People should be clear that there is a considerable amount of wealth in our society, not only wealth that already sits there but wealth that is generated on a yearly basis. Gross domestic product, GDP, per person this year will be €60,000. There is loads of wealth in our society but it is a question of how that wealth is distributed and how the sources of that wealth are owned. A very radical alternative to what is put forward today by the Government is possible but it means breaking from the fiscal straitjacket of the EU. It means breaking from a model of capitalism and the reliance on the free market to deliver. It means saying that the interests of society as a whole should come before the interests of the profiteers and privateers. It means using the wealth in society to address all of the social crises that are present.

The wealth exists in our society to tackle the housing crisis, to build a national health service, to provide free public childcare, to provide free public transport and for a just transition to a zero carbon economy but it requires radical socialist policies. Look even at the amounts of wealth that could be raised through taxation: a millionaires' tax of 2% would raise over €3 billion; a doubling of the corporate tax rate for big businesses and a cutting of the loopholes would raise over €10 billion; increasing PRSI for employers could raise €1.4 billion; and repudiating odious bankers' debt would generate a yearly saving of around €3 billion. There are many more examples.

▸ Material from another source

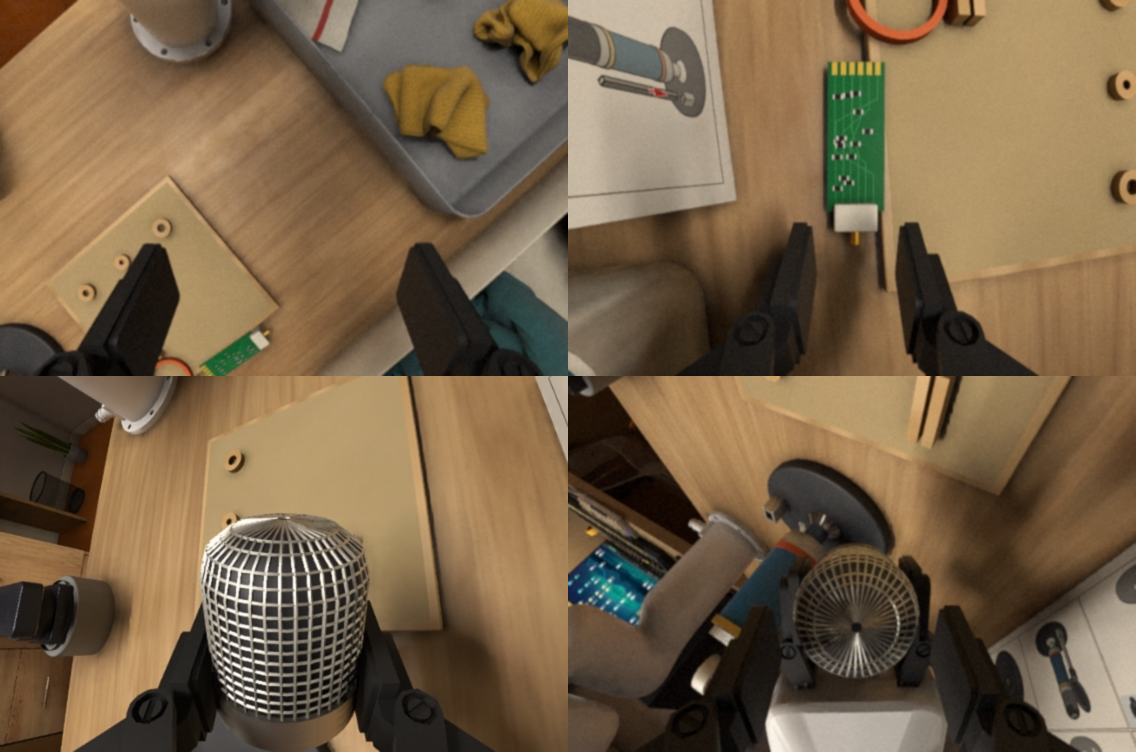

Of course, taxation alone is not enough. One cannot control what one does not own and therefore we need democratic public ownership of the key sectors of our economy to resolve the crises we face. When one looks concretely at the crises that we face, that is obvious. When one looks at the housing crisis, it is obvious that we should use the resources that are going into the rainy day fund, that exist in NAMA and ISIF, to set up a public construction company to build the necessary housing on public land. In terms of climate change, it is obvious that the energy companies need to be taken into democratic public ownership, and the oil and gas should be left in the ground, in a situation where private companies have refused to make the kind of investment in wind and wave energy which is necessary and which could see Ireland being a leader in green energy. In terms of moving away from the disastrous tax haven model that leads nowhere, it is clear that public investment and public ownership of the key sectors of the economy are necessary for a sustainable plan of economic development. None of the major parties here stands for such a programme but it is what is necessary to resolve the crises facing people in this country and what is possible on the basis of the resources that exist here.

This landlords', neoliberal, anti-young person budget underlines yet again the need to build a mass party of the left to fight for a left government which would introduce a socialist budget which would really transform people's lives.